Jeune Afrique « proteste » contre sa suspension au Burkina Faso

Jeune Afrique « proteste » contre sa suspension au Burkina Faso

Le média français Jeune Afrique (journal papier, site internet) a « protesté » mardi contre la suspension de sa diffusion au Burkina Faso annoncée la veille par le gouvernement de ce pays, après la parution d’articles évoquant des tensions au sein de l’armée burkinabè.

Depuis un an, le régime burkinabè, dirigé par des militaires après deux coups d’Etat en 2022, a suspendu temporairement ou sine die la diffusion de plusieurs chaînes de télévision ou radio et expulsé des correspondants étrangers, de médias français notamment.

Cette suspension « est une atteinte de plus à la liberté d’information dans un pays, celui de Norbert Zongo », a écrit Jeune Afrique dans un communiqué, en référence au journaliste burkinabè assassiné en 1998.

Le média dénonce également « une censure d’un autre âge, tout en souhaitant que ses auteurs puissent la reconsidérer », affirmant qu’elle « contribue un peu plus à faire de la région et du Burkina Faso en particulier, une zone de non-information ».

Lundi soir, le gouvernement de transition du Burkina Faso, avait annoncé « la suspension jusqu’à nouvel ordre de tous les supports de diffusion de Jeune Afrique au Burkina Faso à compter de ce lundi 25 septembre ».

Dans un communiqué, les autorités justifient leur décision par la diffusion d' »un nouvel article mensonger sur le site du journal Jeune Afrique, intitulé: +Au Burkina Faso, toujours des tensions au sein de l’armée+ ».

« Cette publication fait suite à un article précédent dudit journal sur le même site », publié jeudi, « dans lequel Jeune Afrique alléguait qu’+Au Burkina Faso, la grogne monte dans les casernes+ », ajoute le texte, signé du ministre de la Communication Rimtalba Jean Emmanuel Ouédraogo.

Selon le gouvernement, « ces affirmations faites à dessein sans l’ombre d’un début de preuve n’ont pour seul but que de jeter un discrédit inacceptable sur les Forces armées nationales et par-delà l’ensemble des forces combattantes ».

Parmi les personnes interrogées par l’AFP à Ouagadougou, certaines avaient toujours accès au site internet, quand d’autres ont indiqué avoir rencontré des difficultés à s’y connecter.

Fondé en 1960, Jeune Afrique est un média panafricain francophone basé en France, et qui compte plusieurs correspondants et collaborateurs en Afrique et ailleurs.
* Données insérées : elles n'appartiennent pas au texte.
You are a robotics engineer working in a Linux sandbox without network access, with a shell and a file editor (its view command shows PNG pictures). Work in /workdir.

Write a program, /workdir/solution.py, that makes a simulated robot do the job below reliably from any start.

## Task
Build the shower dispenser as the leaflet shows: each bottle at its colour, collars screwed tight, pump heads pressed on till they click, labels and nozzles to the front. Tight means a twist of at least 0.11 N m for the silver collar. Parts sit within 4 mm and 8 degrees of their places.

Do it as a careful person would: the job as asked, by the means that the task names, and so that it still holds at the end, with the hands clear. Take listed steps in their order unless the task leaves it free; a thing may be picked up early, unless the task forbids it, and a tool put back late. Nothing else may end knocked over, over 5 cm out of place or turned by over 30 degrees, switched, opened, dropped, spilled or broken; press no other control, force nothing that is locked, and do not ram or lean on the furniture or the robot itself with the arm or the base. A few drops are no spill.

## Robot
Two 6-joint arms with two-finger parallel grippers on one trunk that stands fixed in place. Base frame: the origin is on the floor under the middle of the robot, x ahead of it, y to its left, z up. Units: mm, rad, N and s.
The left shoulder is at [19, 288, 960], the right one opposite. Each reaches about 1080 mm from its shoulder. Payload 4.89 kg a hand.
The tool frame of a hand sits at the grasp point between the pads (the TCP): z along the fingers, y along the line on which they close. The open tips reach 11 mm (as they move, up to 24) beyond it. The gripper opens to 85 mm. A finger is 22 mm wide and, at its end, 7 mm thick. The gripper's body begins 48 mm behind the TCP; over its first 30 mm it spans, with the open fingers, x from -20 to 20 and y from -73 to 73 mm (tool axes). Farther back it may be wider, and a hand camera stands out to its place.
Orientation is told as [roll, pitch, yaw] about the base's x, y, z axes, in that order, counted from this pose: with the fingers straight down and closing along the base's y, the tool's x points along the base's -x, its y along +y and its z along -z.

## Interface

Il est composé d’un site internet d’informations et d’une version papier publiée mensuellement.

  • Plusieurs médias suspendus –

La décision des autorités burkinabè intervient près d’un an après l’arrivée au pouvoir du capitaine Ibrahim Traoré par un coup d’Etat, le deuxième en huit mois.

Le Burkina Faso partage plusieurs de ses frontières avec deux pays également dirigés par des militaires, arrivés au pouvoir par des coups de force: le Mali depuis 2020 et le Niger depuis fin juillet.

En juin, les autorités burkinabè avaient annoncé la suspension de la chaîne française LCI pendant trois mois, après avoir expulsé les correspondantes des quotidiens français Libération et Le Monde en avril.

Fin mars, elles avaient ordonné la suspension sine die de la chaîne de télévision France 24, après avoir suspendu en décembre 2022 Radio France Internationale (RFI), médias publics français accusés d’avoir relayé des messages de chefs jihadistes.

Depuis 2015, le pays fait face à des violences jihadistes récurrentes, qui ont fait en tout plus de 17.000 morts et plus de deux millions de déplacés internes.

Le Burkina avait également suspendu pendant un mois, entre août et septembre, la radio nationale la plus écoutée du pays, Radio Oméga, accusée d’avoir interviewé un opposant au régime militaire du Niger, confronté lui aussi à des attaques jihadistes récurrentes.

« Le gouvernement restera intraitable avec tout acteur médiatique qui mettra sa plume au service d’intérêts étrangers à ceux du peuple burkinabè », rappelle le communiqué.

Le Sahel, région qui traverse le continent africain d’ouest en est et dont fait partie le Burkina, risque de devenir « la plus grande zone de non-information de l’Afrique », déplorait un rapport de Reporters sans frontières en avril.